Pour autant, a continué le DGA, « nous travaillons en interne à partir de cette situation nouvelle » et « une fois finalisés nos engagements sur l’Eurodrone et le SCAF [Système de combat aérien du futur, ndlr], nous reprendrons les discussions avec nos amis allemands sur le MAWS ».

Cela étant, Dassault Aviation s’est déjà positionné dans cette affaire en indiquant vouloir proposer le dernier né de sa gamme Falcon – le Falcon 10X – pour remplacer l’Atlantique 2. Et, effectivement, l’autonomie de cet appareil [14’000 km] ainsi que les technologies militaire qu’il utilisera en font un candidat sérieux. Mais, visiblement, M. Barre veut explorer d’autres solutions possibles avant de prendre une décision.

« Si nous devions mener le programme MAWS au niveau national en l’absence d’un partenariat avec les Allemands, je ne vois pas pourquoi nous nous focaliserions d’emblée sur le Falcon 10X », a en effet dit le DGA aux députés.

« Les travaux ont commencé par une étude système à laquelle les avionneurs n’étaient pas associés. Que l’on continue sous forme de coopération ou sur le plan national, il faut regarder les différentes possibilités de plateformes, et il n’y a pas que Dassault en Europe », a poursuivi M. Barre. Et d’ajouter : « On peut aussi envisager des plateformes d’Airbus et même, peut-être, de plus bas niveau en matière de performances, du côté d’ATR, voire de CASA, même si cela ne reviendrait pas du tout à jouer dans la même cour ».

Sauf que, en mars dernier, Éric Trappier, le Pdg de Dassault Aviation, s’était dit étonné de ne pas avoir été sollicité pour le MAWS. « La grande différence dans le programme franco-allemand de patrouille maritime, c’est qu’on a mis le seul qui sait de quoi il parle dehors », avait-il déploré.

« Qui a l’expérience depuis 1958 de l’avion de patrouille maritime? Qui d’autre? On a fait l’Atlantic [Bréguet a été repris par Dassault en 1971, ndlr], on a fait l’Atlantique 2. On a fait la modernisation de l’Atlantique 2. On fait OCEAN [Optimisation continue de l’entretien de l’Atlantique 2], le contrat verticalisé des avions de patrouille maritime et on fait des avions de surveillance maritime [programme Falcon Albatros, ndlr]. Notre compétence est là et nous ne sommes pas au tour de table du MAWS », avait enchaîné M. Trappier.

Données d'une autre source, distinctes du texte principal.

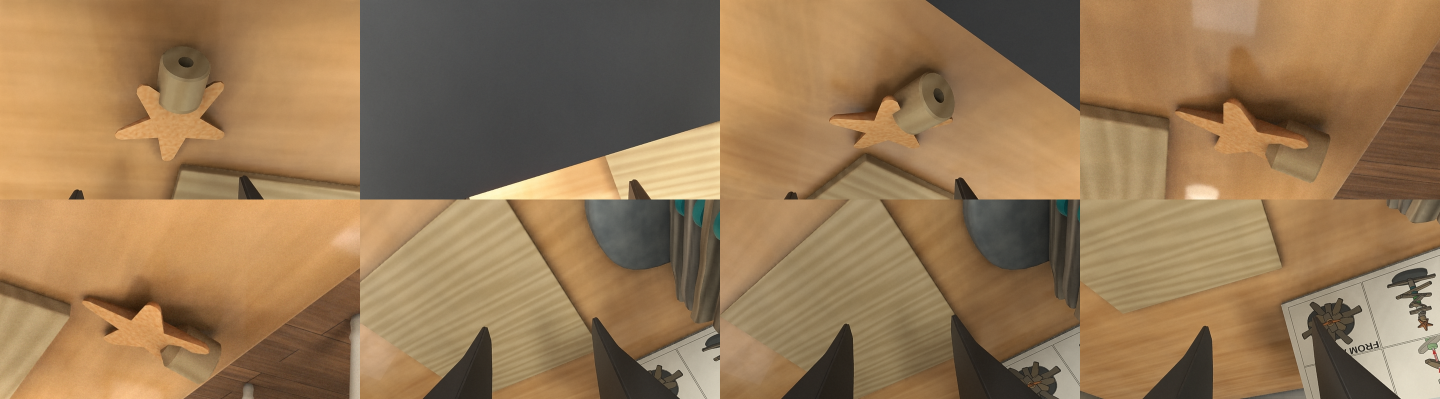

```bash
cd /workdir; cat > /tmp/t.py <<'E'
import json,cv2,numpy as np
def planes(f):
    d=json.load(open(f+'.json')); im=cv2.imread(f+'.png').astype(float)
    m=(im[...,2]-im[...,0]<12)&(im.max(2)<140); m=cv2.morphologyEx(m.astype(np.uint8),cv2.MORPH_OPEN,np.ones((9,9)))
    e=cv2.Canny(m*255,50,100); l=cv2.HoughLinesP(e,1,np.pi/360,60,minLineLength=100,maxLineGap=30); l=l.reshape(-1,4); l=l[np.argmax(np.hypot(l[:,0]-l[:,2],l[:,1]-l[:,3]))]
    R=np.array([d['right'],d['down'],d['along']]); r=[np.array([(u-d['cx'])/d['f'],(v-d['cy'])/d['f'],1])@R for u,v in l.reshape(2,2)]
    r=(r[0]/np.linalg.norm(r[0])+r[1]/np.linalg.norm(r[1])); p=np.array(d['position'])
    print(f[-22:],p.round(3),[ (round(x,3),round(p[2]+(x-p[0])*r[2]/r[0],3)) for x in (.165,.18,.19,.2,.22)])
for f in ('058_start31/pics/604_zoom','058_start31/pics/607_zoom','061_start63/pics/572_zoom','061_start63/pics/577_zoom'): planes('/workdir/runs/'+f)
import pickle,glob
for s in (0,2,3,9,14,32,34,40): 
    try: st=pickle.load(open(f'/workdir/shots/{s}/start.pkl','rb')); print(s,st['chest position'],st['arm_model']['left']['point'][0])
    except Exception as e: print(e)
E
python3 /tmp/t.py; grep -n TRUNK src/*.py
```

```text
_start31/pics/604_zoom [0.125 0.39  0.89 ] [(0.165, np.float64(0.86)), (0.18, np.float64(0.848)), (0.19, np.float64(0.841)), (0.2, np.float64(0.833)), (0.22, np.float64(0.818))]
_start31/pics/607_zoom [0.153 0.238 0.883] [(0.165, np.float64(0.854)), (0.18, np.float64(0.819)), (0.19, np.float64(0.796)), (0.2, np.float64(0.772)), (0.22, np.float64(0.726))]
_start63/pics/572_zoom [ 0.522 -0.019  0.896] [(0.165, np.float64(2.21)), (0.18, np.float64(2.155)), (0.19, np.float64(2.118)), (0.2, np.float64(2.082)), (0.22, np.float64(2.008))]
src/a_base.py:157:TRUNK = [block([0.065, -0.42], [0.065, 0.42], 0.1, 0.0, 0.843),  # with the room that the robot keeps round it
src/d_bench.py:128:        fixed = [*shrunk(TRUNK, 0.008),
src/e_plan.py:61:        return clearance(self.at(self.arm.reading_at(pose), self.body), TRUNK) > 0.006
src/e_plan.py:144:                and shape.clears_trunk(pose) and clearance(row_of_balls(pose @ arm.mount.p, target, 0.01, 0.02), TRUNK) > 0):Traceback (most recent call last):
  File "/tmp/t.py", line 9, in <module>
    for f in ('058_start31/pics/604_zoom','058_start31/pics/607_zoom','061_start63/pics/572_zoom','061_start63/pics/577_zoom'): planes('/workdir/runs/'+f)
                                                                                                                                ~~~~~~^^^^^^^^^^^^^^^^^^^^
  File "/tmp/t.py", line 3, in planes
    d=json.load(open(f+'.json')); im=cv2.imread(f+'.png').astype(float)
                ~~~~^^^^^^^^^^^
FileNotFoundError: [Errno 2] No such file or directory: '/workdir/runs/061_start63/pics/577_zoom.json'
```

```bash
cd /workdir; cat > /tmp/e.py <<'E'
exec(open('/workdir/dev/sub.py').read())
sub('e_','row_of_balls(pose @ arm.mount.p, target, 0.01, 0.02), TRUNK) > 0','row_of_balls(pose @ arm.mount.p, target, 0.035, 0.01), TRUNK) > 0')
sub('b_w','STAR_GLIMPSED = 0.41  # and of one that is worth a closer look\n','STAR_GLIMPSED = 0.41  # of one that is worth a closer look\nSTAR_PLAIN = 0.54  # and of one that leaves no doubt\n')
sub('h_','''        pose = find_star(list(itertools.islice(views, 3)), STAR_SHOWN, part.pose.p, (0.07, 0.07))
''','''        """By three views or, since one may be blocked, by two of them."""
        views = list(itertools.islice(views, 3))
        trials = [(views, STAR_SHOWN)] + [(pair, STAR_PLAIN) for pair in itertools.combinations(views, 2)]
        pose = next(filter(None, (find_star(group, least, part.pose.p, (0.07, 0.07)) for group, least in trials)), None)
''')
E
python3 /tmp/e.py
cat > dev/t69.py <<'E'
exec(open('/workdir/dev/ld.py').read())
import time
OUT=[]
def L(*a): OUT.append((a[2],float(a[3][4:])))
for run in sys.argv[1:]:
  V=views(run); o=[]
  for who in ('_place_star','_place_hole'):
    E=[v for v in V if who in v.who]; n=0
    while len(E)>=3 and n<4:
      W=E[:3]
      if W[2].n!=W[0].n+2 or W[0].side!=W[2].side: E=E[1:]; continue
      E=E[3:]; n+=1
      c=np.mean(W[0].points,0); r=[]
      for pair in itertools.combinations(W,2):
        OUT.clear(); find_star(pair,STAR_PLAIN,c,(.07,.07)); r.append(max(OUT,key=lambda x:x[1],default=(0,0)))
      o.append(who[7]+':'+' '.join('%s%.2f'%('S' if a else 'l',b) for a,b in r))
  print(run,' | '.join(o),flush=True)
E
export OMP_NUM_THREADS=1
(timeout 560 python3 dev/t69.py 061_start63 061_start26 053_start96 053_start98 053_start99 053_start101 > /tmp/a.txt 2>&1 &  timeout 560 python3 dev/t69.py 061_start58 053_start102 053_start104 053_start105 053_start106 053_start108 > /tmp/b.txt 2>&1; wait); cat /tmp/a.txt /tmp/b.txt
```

Quoi qu’il en soit, le choix d’une plateforme aérienne pour le MAWS n’est pas pour tout de suite. « Laissez-nous le temps de faire les études et les analyses nécessaires. Jusqu’à présent, nous n’avons pas travaillé sur la plateforme en tant que telle », a conclu M. Barre.

Seulement, il faudra prendre rapidement une décision, comme l’a souligné l’amiral Pierre Vandier, le chef d’état-major de la Marine nationale [CEMM]. « Les Allemands ont fait l’acquisition d’avions américains P-8, préférant une solution intérimaire américaine. Reste-t-il de la place pour la coopération franco-allemande dans ce domaine? Ce que je peux vous dire c’est que la durée de vie de la turbine Tyne de l’Atlantique 2 est bornée. Nous ne disposons donc que de sept ans pour nous décider à lancer un programme de renouvellement de notre PATMAR, qui concourt à la sureté de la Force Océanique Stratégique [FOST]. Si les Allemands tergiversent, nous devrons le lancer seuls », a-t-il prévenu, lors de son dernier passage devant les députés.